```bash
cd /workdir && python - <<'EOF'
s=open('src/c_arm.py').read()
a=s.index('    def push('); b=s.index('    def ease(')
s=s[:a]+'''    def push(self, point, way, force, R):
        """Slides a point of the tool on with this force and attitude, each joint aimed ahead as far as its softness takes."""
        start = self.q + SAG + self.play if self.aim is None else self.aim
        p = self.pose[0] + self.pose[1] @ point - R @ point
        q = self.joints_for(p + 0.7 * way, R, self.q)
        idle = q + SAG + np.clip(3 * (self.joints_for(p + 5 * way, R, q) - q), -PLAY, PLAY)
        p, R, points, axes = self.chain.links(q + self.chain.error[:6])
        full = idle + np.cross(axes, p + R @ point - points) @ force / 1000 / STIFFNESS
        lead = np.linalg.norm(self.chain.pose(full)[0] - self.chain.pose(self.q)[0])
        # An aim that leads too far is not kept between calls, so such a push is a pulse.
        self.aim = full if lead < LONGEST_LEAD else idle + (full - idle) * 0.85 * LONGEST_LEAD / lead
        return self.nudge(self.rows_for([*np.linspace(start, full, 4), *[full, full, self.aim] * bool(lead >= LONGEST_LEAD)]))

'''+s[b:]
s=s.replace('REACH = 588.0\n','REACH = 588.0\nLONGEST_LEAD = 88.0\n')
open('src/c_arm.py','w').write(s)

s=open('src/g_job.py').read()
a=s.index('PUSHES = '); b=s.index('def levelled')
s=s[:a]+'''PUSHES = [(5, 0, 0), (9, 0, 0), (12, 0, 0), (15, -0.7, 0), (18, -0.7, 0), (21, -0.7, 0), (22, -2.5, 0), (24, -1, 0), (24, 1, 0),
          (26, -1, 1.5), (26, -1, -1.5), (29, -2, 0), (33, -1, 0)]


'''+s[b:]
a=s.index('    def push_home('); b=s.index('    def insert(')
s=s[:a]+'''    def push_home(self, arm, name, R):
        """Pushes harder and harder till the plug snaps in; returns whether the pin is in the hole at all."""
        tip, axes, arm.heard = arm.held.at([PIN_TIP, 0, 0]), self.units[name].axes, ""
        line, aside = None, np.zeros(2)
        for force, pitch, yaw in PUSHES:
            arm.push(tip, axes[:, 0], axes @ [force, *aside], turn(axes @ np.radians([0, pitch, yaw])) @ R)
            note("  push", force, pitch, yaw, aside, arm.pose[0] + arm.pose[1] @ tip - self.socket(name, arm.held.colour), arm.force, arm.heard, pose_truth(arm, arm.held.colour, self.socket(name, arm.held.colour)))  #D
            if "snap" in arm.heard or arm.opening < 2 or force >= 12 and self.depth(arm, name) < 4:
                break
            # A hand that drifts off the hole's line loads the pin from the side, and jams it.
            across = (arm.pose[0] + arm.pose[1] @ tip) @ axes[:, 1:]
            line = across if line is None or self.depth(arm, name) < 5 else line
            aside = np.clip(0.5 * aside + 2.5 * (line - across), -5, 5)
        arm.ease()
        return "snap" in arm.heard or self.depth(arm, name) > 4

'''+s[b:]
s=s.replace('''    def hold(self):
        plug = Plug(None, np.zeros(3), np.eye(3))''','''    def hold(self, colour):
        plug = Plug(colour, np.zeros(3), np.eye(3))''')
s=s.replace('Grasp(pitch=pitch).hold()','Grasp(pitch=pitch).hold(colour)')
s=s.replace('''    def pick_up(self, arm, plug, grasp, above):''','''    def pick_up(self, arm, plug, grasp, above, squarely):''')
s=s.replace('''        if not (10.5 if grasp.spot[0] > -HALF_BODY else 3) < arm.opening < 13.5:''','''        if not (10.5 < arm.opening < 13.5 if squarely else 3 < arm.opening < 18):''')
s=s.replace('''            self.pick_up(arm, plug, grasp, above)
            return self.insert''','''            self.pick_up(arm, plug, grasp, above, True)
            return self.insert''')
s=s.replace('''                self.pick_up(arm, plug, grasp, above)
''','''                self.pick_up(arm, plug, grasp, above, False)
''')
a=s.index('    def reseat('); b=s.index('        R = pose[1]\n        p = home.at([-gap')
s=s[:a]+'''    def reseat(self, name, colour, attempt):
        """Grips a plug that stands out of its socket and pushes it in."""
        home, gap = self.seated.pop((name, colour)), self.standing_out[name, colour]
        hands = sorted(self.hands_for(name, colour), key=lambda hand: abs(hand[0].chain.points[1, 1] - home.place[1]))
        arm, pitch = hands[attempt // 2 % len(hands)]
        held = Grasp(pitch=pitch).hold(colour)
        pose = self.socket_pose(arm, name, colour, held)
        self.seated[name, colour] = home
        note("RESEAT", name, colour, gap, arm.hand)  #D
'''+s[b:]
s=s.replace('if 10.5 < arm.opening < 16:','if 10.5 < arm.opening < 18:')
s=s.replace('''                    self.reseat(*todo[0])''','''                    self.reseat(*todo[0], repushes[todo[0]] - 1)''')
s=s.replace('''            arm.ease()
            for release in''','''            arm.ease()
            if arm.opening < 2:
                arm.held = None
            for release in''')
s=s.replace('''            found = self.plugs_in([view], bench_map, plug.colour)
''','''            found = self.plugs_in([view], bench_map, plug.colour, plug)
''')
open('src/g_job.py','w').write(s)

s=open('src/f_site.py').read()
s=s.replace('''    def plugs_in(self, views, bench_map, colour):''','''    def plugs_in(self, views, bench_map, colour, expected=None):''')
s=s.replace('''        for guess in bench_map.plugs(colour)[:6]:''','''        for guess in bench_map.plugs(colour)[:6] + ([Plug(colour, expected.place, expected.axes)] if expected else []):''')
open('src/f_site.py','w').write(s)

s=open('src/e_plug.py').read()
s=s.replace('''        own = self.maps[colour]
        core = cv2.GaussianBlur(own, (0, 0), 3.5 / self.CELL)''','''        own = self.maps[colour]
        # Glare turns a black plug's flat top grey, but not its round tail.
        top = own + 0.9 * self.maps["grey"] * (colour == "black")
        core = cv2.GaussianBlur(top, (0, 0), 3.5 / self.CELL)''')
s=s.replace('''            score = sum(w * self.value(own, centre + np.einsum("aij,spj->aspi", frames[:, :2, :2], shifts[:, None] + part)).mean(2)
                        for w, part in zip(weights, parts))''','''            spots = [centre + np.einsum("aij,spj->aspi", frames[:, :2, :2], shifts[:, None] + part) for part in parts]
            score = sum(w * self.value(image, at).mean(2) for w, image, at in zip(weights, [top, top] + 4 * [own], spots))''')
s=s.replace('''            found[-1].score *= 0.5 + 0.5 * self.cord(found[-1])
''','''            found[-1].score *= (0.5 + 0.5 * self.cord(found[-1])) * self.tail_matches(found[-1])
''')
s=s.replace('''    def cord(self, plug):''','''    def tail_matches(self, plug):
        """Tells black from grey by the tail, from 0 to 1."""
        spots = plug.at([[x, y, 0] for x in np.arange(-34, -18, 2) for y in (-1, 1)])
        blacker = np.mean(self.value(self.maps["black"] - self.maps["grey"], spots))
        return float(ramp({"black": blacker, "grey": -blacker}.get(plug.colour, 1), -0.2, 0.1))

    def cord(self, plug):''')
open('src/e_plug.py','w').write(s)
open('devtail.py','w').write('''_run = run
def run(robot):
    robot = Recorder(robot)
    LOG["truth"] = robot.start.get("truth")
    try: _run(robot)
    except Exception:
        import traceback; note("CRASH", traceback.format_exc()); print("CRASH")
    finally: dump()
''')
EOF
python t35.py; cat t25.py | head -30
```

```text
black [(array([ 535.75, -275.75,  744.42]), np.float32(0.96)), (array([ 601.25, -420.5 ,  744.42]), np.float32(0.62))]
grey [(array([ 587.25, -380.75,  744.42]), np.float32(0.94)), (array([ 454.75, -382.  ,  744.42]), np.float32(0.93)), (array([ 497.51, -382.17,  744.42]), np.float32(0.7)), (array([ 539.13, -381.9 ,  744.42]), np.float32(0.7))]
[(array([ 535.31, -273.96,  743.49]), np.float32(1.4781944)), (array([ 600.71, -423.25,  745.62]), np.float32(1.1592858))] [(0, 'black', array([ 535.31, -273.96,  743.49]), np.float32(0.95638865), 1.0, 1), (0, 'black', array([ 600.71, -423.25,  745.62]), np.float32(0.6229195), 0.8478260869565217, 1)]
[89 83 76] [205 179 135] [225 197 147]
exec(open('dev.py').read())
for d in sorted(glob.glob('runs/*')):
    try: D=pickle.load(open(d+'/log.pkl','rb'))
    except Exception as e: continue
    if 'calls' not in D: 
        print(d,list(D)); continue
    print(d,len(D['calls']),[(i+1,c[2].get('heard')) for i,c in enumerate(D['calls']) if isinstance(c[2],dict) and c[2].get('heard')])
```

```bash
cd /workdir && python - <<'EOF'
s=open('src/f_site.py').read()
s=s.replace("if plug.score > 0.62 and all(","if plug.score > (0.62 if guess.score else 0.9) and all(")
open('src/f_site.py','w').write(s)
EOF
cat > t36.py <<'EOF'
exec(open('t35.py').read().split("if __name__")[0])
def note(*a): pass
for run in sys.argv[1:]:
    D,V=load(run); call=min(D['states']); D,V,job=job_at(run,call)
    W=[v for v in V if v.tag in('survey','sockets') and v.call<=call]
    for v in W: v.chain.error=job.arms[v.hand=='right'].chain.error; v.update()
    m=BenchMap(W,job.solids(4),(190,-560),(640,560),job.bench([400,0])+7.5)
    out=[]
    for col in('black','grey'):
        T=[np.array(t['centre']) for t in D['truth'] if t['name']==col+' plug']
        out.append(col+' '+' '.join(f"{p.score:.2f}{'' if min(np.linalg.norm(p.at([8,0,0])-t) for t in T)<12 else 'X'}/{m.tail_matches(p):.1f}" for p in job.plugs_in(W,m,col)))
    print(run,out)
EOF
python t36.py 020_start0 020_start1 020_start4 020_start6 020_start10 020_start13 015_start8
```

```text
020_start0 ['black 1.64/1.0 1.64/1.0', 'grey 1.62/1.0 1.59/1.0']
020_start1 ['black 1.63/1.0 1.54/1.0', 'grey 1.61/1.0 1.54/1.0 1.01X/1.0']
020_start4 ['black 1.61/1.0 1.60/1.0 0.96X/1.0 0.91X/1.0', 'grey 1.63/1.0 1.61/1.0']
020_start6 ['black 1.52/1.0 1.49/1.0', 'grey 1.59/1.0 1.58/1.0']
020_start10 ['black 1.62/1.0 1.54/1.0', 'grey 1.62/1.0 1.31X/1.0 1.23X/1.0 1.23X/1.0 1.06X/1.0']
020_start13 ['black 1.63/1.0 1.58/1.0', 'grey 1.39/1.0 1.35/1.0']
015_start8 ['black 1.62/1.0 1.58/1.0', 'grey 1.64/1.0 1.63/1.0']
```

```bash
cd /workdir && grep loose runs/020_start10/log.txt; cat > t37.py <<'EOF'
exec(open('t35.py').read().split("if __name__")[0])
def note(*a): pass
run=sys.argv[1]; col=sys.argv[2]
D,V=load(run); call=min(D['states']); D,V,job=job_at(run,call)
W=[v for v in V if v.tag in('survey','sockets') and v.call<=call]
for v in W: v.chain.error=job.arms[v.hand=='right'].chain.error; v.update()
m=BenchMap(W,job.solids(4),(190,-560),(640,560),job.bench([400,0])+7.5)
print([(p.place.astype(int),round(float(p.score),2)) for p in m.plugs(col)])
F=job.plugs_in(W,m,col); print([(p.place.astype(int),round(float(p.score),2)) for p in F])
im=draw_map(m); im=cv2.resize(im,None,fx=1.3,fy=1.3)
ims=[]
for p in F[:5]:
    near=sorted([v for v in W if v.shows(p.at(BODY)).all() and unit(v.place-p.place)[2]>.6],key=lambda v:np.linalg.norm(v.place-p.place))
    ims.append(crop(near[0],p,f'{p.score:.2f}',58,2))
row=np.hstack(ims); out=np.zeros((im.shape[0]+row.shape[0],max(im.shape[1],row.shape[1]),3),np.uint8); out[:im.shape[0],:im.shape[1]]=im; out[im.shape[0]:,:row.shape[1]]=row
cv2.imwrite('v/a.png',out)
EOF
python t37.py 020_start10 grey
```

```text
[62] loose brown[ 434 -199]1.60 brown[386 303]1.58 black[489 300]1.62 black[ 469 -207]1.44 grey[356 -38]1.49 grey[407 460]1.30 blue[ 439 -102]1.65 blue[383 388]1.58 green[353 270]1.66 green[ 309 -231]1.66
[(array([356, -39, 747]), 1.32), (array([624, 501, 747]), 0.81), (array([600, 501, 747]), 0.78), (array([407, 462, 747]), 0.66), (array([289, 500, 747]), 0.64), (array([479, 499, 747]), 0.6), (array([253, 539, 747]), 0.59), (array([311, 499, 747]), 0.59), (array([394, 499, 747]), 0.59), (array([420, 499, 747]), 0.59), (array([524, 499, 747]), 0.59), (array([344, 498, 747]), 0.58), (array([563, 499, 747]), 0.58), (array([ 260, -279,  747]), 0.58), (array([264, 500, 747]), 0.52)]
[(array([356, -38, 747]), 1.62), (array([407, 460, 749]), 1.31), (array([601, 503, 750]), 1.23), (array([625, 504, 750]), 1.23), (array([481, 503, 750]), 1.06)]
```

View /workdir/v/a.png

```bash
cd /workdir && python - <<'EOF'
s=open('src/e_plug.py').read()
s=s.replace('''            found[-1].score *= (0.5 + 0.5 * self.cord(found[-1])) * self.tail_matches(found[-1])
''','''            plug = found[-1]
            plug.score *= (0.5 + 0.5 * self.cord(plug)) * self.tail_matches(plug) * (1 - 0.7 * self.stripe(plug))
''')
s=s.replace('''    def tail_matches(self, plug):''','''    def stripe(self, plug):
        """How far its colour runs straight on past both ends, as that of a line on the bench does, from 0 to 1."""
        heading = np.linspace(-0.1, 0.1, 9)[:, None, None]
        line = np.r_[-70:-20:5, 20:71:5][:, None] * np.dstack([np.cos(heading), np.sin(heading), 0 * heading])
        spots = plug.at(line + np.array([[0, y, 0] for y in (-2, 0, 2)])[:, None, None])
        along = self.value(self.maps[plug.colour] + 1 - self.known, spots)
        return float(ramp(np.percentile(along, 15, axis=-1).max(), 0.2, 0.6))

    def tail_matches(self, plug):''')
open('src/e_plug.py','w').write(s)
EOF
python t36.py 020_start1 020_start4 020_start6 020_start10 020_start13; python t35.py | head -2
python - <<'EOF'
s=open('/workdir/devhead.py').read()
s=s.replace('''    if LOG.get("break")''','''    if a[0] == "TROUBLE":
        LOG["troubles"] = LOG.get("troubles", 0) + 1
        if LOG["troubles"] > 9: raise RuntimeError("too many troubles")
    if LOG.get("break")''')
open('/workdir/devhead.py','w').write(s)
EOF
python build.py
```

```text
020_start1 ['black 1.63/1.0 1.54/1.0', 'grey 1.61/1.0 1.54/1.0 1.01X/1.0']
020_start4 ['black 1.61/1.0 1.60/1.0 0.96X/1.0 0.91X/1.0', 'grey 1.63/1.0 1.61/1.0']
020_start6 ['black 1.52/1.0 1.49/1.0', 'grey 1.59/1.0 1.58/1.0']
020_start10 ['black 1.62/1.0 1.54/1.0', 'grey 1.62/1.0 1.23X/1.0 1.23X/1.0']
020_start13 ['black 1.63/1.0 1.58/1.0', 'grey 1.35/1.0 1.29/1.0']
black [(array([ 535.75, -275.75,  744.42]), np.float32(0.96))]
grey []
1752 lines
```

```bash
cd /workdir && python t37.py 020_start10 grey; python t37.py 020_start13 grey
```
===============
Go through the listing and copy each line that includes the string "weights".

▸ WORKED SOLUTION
                        for w, part in zip(weights, parts))''','''            spots = [centre + np.einsum("aij,spj->aspi", frames[:, :2, :2], shifts[:, None] + part) for part in parts]
            score = sum(w * self.value(image, at).mean(2) for w, image, at in zip(weights, [top, top] + 4 * [own], spots))''')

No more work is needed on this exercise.